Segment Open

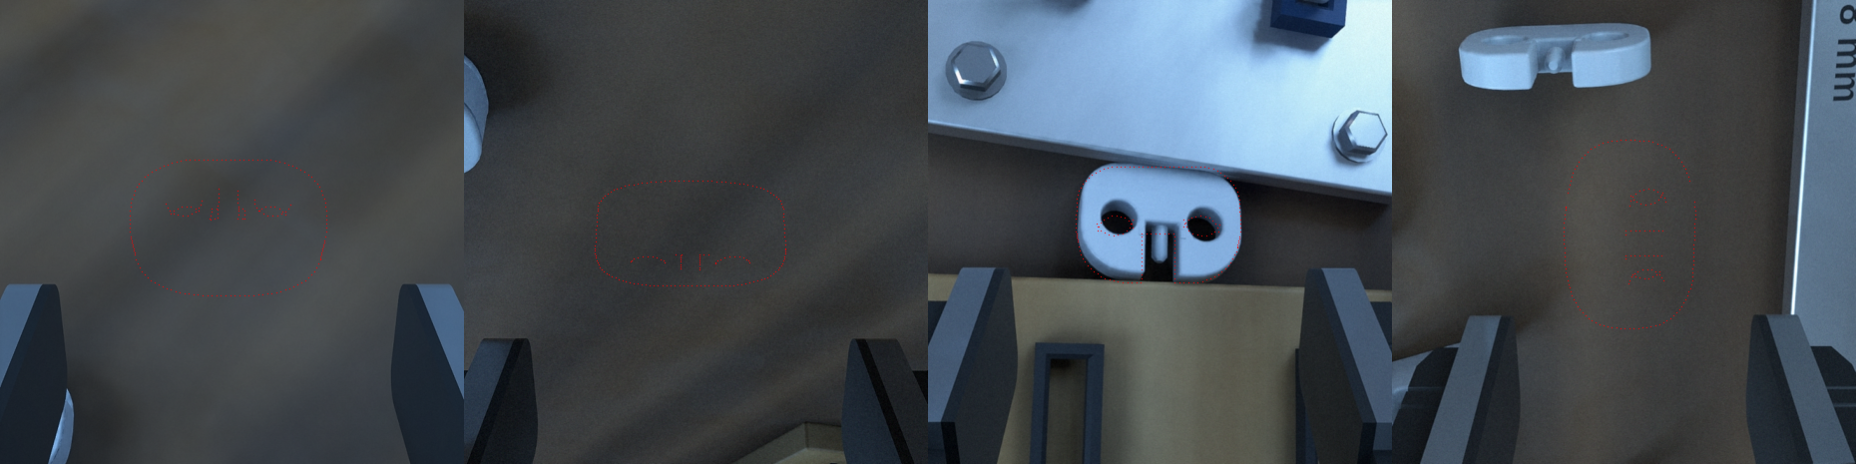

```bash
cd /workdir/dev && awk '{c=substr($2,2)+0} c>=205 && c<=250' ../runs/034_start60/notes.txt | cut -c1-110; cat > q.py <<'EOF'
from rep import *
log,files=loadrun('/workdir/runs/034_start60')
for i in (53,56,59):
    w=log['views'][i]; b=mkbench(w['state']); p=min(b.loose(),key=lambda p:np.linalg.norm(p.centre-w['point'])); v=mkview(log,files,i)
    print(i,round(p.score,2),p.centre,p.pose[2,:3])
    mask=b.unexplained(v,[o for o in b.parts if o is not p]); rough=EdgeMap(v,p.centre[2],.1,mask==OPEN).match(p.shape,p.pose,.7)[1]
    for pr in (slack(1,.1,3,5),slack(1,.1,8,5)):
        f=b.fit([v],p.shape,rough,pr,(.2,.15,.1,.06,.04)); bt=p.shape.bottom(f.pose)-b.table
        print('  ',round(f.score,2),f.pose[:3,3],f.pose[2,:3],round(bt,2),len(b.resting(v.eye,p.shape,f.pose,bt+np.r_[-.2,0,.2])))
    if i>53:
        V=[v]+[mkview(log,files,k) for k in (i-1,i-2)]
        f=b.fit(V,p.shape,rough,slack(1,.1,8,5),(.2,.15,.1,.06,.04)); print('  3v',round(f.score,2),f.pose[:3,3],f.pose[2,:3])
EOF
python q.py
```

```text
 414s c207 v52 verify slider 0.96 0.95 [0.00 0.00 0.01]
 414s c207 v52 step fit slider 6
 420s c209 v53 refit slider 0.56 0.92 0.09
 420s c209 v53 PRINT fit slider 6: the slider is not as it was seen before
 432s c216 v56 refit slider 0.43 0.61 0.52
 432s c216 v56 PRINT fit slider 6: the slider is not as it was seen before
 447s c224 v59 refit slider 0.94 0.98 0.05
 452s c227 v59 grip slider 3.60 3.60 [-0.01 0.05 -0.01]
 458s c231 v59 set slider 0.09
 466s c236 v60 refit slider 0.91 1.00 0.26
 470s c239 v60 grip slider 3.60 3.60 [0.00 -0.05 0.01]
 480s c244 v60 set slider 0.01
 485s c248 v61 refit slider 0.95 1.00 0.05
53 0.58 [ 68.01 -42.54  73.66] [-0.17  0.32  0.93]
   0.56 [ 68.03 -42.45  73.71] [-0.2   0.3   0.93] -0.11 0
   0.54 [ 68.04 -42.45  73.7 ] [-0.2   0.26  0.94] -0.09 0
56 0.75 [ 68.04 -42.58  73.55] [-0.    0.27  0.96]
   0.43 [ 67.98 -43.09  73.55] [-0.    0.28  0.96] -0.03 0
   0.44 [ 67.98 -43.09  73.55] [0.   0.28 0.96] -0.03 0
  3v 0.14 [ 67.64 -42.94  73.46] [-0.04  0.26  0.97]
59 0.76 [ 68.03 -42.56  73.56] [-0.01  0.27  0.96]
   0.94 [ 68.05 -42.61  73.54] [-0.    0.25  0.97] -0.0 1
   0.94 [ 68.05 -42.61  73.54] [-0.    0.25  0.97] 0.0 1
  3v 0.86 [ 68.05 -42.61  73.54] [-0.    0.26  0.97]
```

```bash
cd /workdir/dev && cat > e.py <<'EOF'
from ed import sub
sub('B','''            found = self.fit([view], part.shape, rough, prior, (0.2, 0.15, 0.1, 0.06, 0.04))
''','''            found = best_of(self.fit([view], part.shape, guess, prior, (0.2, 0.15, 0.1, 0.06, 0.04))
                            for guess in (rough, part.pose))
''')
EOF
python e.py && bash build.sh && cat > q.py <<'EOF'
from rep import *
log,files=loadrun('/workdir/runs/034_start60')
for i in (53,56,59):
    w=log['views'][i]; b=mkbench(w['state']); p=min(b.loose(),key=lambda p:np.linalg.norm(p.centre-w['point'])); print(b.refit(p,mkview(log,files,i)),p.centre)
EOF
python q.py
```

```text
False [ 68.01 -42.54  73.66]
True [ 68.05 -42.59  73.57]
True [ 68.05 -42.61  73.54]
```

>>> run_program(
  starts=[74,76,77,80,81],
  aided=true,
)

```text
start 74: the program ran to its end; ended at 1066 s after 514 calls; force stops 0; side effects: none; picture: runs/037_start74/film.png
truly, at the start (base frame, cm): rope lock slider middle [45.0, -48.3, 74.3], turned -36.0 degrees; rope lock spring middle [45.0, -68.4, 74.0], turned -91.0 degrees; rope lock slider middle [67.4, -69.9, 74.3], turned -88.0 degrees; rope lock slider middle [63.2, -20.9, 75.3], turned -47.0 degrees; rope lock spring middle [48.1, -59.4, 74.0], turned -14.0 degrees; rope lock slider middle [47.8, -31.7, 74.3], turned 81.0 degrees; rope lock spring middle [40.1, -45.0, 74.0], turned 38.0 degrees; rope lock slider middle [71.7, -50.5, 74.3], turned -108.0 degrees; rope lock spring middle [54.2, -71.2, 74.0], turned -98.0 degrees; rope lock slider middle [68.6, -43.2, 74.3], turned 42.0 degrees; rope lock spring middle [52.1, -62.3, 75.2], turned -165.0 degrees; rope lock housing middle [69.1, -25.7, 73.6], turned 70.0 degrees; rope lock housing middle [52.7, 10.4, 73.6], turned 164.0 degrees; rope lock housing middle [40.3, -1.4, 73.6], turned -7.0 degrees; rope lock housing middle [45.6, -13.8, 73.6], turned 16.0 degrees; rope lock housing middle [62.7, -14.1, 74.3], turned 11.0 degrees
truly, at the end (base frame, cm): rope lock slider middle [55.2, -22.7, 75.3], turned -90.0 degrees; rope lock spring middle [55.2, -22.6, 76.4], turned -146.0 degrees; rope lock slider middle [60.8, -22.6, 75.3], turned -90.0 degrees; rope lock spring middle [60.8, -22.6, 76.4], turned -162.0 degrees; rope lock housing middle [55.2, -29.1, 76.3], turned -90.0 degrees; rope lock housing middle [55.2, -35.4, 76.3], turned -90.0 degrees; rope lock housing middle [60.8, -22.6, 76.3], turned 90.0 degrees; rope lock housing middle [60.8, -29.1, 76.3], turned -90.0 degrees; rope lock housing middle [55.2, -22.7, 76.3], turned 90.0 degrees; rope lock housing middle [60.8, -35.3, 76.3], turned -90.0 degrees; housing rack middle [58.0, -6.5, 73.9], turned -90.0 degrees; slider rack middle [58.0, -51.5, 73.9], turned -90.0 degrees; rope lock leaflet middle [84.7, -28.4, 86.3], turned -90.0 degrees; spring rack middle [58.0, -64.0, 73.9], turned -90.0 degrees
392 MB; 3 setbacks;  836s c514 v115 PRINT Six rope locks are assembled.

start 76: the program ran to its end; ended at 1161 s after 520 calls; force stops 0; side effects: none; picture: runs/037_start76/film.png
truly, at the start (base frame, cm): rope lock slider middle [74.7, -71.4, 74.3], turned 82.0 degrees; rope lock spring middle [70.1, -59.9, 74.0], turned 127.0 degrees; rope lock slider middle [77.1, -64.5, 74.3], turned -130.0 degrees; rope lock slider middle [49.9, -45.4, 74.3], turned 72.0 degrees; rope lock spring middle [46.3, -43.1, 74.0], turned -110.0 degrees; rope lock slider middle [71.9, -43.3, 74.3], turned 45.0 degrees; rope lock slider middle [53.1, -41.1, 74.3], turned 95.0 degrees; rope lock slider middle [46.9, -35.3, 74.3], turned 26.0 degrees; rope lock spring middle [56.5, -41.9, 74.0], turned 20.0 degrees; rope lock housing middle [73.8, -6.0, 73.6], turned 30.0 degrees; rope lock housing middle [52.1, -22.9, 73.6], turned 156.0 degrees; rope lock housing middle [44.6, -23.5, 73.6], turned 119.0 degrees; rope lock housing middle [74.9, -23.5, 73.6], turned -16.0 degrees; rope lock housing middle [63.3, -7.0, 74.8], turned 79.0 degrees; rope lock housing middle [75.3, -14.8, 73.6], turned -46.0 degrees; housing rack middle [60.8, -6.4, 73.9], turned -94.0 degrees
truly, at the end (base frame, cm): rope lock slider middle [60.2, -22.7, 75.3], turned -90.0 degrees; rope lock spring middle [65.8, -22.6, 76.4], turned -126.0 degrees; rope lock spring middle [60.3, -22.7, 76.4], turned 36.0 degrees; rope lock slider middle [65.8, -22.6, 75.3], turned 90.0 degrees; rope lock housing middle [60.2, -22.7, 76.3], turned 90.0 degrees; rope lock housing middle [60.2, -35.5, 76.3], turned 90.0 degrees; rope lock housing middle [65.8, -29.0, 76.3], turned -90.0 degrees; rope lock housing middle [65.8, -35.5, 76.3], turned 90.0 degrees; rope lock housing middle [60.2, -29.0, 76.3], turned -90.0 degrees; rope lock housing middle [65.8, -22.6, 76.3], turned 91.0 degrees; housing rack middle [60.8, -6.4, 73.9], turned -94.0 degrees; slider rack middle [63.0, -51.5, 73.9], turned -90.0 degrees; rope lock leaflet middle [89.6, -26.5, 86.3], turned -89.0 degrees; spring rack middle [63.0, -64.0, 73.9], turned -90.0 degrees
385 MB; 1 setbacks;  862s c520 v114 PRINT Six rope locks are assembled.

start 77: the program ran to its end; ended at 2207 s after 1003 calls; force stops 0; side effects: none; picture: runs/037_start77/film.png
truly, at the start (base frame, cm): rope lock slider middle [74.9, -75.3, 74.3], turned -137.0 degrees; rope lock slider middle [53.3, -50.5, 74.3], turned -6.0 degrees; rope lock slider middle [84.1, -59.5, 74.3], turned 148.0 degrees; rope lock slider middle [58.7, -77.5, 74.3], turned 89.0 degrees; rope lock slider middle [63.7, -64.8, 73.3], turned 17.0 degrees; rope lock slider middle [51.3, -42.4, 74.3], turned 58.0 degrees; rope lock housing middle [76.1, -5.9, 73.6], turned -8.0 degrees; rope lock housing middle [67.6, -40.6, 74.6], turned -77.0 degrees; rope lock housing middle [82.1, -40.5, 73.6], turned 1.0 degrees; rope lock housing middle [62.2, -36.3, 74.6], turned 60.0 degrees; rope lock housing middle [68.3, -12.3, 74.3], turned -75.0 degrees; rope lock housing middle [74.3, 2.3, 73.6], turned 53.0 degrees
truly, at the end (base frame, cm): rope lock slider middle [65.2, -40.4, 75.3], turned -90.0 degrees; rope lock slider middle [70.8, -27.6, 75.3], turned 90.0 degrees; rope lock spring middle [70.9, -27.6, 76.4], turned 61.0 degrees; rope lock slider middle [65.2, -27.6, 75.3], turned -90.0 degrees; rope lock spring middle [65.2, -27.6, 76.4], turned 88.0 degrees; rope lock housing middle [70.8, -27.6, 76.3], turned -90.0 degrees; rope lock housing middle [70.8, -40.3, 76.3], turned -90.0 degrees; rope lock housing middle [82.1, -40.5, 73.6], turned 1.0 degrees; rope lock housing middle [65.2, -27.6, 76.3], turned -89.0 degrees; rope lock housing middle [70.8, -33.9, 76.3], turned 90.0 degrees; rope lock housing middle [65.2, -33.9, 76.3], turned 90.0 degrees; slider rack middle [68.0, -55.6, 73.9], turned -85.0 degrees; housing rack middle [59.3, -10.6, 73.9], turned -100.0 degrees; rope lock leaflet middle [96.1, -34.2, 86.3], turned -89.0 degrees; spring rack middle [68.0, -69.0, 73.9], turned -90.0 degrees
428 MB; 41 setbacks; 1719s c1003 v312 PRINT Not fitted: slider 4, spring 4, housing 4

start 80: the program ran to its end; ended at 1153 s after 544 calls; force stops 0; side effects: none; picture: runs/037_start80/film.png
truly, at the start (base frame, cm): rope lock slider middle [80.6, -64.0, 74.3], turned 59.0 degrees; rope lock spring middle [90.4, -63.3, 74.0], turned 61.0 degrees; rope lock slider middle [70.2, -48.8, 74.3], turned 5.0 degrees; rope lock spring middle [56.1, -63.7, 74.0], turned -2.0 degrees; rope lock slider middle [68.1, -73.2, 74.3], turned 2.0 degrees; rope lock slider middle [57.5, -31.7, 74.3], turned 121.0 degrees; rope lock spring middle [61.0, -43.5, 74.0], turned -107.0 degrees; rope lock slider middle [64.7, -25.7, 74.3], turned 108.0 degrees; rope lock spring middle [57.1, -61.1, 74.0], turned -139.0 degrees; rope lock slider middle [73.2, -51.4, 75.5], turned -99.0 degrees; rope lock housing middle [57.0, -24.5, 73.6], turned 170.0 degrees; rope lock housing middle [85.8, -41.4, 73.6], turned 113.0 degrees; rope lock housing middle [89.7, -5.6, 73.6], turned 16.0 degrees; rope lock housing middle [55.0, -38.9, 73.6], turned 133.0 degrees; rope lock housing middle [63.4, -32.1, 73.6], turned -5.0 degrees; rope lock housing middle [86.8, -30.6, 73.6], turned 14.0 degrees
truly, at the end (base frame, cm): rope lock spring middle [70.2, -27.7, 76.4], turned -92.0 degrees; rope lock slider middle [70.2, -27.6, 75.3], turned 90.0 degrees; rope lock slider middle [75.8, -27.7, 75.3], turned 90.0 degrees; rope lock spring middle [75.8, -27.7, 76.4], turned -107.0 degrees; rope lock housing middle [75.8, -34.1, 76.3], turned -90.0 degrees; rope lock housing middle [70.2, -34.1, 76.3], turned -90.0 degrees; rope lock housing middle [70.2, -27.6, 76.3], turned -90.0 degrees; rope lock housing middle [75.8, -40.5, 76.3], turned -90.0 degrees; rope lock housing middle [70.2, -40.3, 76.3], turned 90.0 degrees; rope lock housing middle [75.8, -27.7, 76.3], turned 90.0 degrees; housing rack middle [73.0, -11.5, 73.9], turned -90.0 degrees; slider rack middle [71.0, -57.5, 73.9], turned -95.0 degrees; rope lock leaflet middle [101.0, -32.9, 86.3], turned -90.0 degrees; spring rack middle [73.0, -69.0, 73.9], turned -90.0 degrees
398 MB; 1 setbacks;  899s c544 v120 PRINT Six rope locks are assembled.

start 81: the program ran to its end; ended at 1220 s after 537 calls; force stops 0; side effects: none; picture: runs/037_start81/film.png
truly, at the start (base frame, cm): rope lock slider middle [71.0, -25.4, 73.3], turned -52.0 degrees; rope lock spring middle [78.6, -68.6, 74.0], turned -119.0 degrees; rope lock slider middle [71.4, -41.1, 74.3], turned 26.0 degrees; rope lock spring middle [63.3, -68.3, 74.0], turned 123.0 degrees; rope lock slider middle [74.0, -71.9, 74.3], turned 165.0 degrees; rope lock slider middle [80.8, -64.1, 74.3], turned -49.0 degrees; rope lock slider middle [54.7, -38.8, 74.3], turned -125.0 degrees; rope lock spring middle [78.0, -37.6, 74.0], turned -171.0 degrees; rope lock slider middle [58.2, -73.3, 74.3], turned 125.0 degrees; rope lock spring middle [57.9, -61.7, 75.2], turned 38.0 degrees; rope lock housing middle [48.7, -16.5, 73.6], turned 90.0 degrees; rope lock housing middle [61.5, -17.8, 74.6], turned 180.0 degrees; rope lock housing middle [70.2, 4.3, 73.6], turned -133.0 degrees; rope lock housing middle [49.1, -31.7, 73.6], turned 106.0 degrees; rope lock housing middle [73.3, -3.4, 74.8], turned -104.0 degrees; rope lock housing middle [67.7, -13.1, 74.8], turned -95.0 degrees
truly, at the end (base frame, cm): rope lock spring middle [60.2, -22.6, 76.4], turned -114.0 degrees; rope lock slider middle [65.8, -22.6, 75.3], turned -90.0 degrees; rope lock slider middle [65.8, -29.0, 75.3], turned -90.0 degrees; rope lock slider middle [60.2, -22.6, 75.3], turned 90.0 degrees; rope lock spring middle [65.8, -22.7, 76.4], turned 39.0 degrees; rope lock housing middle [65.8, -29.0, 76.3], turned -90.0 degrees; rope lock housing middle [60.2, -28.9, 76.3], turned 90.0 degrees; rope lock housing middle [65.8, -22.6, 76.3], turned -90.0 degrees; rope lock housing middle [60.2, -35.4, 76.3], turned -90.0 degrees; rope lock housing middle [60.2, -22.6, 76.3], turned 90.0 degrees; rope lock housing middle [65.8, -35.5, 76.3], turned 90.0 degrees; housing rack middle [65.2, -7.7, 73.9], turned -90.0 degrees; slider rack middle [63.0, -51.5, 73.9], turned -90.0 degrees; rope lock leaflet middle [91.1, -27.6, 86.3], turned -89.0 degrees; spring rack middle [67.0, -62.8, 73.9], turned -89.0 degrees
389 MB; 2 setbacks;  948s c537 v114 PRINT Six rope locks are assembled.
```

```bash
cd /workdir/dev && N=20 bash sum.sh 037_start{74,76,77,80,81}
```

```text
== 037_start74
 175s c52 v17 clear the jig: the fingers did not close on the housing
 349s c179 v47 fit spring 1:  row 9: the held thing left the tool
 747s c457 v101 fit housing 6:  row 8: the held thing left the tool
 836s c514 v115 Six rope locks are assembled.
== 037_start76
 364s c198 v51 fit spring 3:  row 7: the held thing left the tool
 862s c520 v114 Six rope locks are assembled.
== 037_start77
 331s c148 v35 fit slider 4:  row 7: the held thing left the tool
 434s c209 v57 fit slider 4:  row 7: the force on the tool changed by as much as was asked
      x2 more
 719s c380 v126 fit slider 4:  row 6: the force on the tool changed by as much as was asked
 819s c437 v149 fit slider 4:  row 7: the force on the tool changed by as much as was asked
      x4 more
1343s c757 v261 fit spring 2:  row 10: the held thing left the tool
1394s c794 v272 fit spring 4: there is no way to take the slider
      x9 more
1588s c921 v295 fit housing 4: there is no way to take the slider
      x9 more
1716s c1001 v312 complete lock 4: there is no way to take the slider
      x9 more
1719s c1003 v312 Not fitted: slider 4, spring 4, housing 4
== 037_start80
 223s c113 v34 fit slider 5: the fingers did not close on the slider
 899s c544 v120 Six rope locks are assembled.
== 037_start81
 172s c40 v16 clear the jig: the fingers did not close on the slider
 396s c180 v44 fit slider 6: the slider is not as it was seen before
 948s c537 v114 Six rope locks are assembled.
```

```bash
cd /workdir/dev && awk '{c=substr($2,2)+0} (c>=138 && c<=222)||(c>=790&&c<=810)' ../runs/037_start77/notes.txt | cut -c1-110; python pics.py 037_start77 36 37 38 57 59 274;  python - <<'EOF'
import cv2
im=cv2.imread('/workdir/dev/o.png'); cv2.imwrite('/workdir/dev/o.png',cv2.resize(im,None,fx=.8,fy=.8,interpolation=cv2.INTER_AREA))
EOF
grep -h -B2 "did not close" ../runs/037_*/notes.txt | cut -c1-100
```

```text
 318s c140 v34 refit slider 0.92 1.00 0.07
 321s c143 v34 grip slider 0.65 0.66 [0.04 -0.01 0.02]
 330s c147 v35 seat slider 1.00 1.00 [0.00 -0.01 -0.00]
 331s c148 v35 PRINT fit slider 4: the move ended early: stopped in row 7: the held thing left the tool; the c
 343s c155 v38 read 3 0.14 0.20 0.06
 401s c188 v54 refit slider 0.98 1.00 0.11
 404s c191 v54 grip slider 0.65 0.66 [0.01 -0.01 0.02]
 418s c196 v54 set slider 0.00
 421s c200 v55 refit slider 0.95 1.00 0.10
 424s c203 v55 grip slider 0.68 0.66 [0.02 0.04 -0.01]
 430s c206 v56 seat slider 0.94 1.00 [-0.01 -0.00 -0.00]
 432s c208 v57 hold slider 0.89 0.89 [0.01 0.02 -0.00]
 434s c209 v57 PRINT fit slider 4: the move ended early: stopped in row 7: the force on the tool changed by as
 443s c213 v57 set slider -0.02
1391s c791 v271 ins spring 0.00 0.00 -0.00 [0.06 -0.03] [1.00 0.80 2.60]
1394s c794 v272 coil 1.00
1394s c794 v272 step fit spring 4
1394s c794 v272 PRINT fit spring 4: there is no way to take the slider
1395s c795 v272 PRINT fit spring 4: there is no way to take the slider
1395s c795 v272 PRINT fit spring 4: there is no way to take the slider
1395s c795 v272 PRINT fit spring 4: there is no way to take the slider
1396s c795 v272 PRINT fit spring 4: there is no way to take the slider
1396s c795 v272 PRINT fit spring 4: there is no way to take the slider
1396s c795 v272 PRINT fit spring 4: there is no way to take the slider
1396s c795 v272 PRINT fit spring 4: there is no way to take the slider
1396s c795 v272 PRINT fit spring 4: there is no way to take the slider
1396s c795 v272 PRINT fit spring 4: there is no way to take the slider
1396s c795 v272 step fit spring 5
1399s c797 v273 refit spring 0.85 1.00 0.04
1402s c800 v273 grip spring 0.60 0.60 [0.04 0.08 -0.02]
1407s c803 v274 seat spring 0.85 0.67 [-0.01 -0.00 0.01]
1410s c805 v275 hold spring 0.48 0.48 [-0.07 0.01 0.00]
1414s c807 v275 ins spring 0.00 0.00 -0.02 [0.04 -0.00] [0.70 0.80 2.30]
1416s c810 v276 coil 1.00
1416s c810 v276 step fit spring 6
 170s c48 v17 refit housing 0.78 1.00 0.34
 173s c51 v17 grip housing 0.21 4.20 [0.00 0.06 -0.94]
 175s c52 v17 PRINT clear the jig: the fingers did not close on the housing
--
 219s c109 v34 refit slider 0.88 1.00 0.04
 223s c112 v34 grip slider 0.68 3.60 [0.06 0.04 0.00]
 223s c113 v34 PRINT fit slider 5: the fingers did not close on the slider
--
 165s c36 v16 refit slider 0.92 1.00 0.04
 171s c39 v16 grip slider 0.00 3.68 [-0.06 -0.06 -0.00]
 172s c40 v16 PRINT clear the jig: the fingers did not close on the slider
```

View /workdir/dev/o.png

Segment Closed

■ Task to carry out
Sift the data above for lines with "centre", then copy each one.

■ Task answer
    w=log['views'][i]; b=mkbench(w['state']); p=min(b.loose(),key=lambda p:np.linalg.norm(p.centre-w['point'])); v=mkview(log,files,i)
    print(i,round(p.score,2),p.centre,p.pose[2,:3])
    mask=b.unexplained(v,[o for o in b.parts if o is not p]); rough=EdgeMap(v,p.centre[2],.1,mask==OPEN).match(p.shape,p.pose,.7)[1]
    w=log['views'][i]; b=mkbench(w['state']); p=min(b.loose(),key=lambda p:np.linalg.norm(p.centre-w['point'])); print(b.refit(p,mkview(log,files,i)),p.centre)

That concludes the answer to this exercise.